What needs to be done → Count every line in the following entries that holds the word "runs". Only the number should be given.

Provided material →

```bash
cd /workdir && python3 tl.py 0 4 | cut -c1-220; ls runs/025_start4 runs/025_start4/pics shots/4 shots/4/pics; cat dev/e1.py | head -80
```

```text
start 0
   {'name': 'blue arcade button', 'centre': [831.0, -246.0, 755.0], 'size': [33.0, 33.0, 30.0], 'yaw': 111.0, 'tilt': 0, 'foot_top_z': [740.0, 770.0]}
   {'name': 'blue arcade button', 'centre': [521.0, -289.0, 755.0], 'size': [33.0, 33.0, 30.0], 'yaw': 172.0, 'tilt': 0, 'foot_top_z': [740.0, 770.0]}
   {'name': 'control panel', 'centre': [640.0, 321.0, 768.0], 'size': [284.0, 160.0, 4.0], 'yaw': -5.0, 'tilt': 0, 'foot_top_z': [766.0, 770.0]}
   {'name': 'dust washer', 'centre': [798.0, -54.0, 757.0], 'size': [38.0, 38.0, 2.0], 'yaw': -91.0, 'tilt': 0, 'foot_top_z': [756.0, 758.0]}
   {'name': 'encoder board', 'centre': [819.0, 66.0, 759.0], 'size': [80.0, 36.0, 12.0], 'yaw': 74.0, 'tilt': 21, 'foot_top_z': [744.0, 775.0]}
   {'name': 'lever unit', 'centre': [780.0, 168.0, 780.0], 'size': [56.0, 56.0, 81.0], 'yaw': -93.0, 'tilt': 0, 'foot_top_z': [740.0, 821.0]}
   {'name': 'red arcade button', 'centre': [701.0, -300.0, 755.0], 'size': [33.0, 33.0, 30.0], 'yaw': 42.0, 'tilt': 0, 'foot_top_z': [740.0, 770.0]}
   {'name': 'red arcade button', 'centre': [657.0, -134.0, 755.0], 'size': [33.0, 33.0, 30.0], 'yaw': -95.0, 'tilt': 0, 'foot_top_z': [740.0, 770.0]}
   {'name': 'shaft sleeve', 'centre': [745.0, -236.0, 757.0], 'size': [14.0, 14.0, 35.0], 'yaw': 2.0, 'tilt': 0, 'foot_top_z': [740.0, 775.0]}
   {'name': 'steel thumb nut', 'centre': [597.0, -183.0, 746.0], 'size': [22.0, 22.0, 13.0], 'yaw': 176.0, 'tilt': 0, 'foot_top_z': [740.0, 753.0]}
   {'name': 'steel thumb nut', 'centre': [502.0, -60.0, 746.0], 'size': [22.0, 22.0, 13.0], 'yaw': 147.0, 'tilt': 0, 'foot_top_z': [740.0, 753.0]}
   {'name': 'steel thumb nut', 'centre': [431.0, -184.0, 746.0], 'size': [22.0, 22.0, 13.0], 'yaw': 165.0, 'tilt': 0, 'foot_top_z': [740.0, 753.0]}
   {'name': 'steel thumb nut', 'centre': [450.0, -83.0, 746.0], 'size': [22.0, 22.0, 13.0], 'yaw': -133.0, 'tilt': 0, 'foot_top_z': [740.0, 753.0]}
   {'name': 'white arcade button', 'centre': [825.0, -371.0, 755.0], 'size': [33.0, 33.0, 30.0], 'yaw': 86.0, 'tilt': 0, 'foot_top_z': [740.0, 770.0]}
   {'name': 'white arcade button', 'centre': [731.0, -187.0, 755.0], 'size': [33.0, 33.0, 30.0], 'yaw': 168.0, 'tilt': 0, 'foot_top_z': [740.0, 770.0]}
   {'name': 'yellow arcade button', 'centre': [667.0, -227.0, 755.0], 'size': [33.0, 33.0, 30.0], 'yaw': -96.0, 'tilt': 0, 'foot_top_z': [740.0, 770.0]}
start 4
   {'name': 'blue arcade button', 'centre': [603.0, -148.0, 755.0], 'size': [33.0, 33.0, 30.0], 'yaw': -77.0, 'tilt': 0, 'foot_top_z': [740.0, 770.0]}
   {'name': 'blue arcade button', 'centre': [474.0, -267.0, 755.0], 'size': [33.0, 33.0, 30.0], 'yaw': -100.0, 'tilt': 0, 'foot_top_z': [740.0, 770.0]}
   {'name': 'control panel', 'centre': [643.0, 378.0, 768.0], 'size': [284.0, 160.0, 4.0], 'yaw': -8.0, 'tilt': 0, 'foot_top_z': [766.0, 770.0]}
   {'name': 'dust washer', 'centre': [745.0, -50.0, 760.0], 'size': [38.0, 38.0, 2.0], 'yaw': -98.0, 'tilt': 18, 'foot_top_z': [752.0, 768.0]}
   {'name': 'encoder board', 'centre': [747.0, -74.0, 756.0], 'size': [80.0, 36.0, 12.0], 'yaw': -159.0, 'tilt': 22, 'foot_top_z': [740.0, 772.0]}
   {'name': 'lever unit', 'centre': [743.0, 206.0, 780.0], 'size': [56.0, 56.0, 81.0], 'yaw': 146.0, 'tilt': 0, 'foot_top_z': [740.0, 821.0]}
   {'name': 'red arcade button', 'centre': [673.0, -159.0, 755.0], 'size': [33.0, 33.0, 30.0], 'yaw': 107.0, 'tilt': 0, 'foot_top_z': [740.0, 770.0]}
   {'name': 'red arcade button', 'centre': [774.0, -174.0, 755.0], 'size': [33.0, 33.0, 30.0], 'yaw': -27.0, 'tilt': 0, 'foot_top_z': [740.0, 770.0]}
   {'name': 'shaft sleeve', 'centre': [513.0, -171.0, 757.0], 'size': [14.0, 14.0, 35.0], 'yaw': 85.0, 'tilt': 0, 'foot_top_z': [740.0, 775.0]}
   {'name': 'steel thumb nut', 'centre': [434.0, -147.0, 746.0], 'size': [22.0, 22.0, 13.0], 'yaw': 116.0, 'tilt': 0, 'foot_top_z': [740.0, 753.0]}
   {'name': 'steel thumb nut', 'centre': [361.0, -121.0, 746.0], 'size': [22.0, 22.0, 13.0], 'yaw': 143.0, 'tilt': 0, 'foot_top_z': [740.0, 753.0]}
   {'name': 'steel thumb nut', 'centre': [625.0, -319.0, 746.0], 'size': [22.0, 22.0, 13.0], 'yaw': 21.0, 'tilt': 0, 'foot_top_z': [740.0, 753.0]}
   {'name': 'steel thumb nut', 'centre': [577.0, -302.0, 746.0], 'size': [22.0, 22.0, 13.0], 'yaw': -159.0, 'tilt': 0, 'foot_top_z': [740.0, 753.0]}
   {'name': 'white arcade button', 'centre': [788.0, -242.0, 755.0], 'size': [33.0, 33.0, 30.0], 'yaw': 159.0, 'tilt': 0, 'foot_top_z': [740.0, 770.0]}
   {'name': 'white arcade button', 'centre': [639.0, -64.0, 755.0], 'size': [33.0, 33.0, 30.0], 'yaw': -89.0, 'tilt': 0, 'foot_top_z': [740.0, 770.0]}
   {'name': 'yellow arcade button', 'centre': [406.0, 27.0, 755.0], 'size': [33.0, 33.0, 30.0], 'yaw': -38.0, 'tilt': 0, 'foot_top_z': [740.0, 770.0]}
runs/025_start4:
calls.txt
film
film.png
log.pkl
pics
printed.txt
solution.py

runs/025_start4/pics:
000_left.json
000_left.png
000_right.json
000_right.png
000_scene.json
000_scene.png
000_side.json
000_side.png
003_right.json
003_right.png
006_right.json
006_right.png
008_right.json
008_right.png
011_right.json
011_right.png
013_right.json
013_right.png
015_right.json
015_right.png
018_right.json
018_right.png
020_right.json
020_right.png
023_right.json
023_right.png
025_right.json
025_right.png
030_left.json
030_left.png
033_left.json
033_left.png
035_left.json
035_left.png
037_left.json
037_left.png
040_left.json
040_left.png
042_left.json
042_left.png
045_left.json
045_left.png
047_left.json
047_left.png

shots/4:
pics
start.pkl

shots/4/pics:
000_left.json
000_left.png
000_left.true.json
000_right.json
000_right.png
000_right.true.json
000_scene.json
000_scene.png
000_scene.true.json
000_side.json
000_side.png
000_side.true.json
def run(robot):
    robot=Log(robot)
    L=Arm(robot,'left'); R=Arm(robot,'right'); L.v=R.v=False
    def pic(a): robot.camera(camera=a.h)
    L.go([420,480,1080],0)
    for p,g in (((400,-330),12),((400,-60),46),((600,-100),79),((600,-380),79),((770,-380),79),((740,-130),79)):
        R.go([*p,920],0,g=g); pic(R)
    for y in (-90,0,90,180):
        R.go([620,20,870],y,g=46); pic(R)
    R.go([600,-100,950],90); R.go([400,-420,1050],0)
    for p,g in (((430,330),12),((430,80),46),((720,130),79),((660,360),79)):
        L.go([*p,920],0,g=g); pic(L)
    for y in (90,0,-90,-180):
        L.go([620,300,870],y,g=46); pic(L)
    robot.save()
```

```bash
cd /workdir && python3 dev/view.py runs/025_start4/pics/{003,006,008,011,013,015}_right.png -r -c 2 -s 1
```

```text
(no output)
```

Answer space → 4